Um, so, this scientist, Dr. Kern, intends to seed a planet which has already been terraformed with Earth plants, bugs, and some small mammals like mice with a literal barrel of monkeys and a nanovirus which will enable them to evolve extremely fast, so what would normally take millennia will occur over a few thousand years. Her intent is to create a monkey civilization that will be intelligent but not as much as humans and can be used as servants. But things go drastically wrong, the entire Earth civilization blows up, and the monkeys never make it to the planet. But the nanovirus does. And it turns out to be quite compatible with spiders…

Meanwhile, a motley handful of human refugees flees the now-destroyed Earth in a generation ship. They have cryogenic sleep, so the story of the same few humans continues on their ship over a period of thousands of years, as they wake up for a few days or months or years at a time. At the same time, the spiders are evolving. We follow generation after generation of spiders as they fight wars and plagues, develop new technologies, and try to communicate with the mysterious thing in the sky—the AI that’s all that remains of Dr. Kern—that keeps sending them messages…

I don’t want to say too much about the spider civilization is because it’s so much fun to discover it on your own, but as a lure, I just want to mention that they figure out how to make colonies of nonsentient ants work as living computers. But seriously, the spider technology and culture is SO FUCKING COOL.

It took me longer to warm up to the human characters, and I was almost always more into the spiders’ story. But I did end up enjoying the humans’ story too. But the spiders? I LOVED the spiders. And not just as a civilization, but as individual, complex characters.

The nanovirus also uplifted some crustaceans, and in the midst of all the spider and human drama, every now and then we get an update about how the crustacean civilization is living out its own grand epic underwater and 99.9% off-page. It was delightful and slightly hilarious.

Spoilers:

SPIDER RADIO. SPIDER WEB ORBITALS. SPIDER MUSCLE FUNICULARS.

And Understanding! That was such a neat concept, so beautifully worked out.

The choice to use human-type names, and the same set of names at that, for the spiders was odd but it ended up working for me. You got a sense that they were spiders from literally everything else, and it ended up being rather charming to keep reading sentences like “Bianca dangled from the ceiling to take a nap.”

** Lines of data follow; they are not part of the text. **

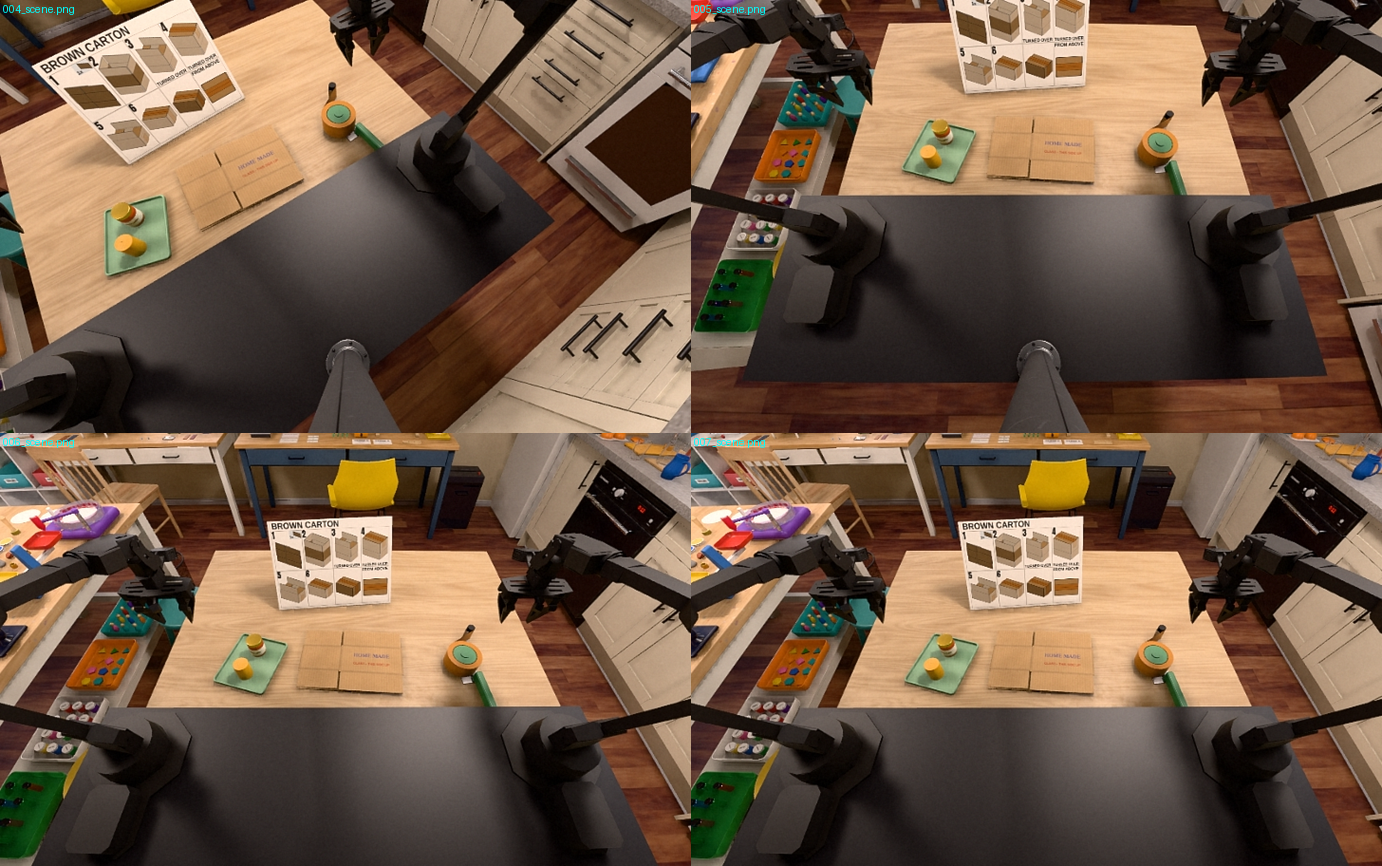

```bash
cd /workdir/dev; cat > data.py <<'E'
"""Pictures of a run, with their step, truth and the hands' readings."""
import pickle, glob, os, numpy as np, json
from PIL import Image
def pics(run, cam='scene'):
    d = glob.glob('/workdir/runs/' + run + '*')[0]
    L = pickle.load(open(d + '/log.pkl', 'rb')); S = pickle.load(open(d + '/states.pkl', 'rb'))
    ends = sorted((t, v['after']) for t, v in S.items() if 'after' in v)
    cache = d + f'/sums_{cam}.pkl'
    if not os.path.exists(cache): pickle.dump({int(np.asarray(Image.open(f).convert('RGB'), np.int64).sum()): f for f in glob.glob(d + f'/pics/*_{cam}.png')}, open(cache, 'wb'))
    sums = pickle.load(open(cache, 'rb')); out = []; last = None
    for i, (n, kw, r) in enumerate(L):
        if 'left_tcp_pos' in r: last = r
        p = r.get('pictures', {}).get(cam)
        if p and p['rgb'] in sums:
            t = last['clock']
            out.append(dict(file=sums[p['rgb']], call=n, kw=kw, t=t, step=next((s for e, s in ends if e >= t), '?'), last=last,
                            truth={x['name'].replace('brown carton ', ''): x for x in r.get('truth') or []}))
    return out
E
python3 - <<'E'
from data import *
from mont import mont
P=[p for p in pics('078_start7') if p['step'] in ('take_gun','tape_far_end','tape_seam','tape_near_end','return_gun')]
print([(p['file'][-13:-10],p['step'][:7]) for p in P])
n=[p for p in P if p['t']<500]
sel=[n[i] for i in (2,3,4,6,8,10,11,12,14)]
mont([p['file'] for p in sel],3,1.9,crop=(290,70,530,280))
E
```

I’m having trouble understanding how the ant computers actually worked. I understand that the colonies had a lot of computing power, but how did the spiders present them with problems and how did the ants present their solutions?

[Okay, my door spider is now out of the door and has been swept off the balcony. Pretty sure it’s fine and will live out its spidery life, hopefully very far away from me.]

More book spoilers.

The ant bit that I found absolutely horrifying was when the ants were destroying everything in their paths and they create a fortress entirely composed of living ants and the spiders have to go inside it UGH UGH UGH.

The ending is so touching. You expect the spiders to slaughter the humans, which they’d be completely justified in doing given that the humans are hellbent on killing them. Especially after all that buildup about the spiders’ debate and how they solemnly decided to make the hard choice. I have literally never seen the “hard choice” presented in fiction as anything but the choice to kill a bunch of people. (Which makes me think that in fact, killing is the easy choice and cooperating is the hard one.) Here, the hard choice is to not kill.

Instead, they use a version of the virus that created their own civilization to instill a sense in the humans—and in themselves—that they are kin, so they have a chance now to share the planet rather than killing each other. It’s in part an anti-arachnophobia virus, and I wish I could get it so I could see that fucking giant spider inside my door as a little friend, like Tchaikovsky undoubtedly does.

Only $2.99 on Kindle! Children of Time

The cover is both correct and not really representative of the experience of reading the book. However, an accurate cover would probably make at least a quarter of the intended audience flee screaming, so there's that.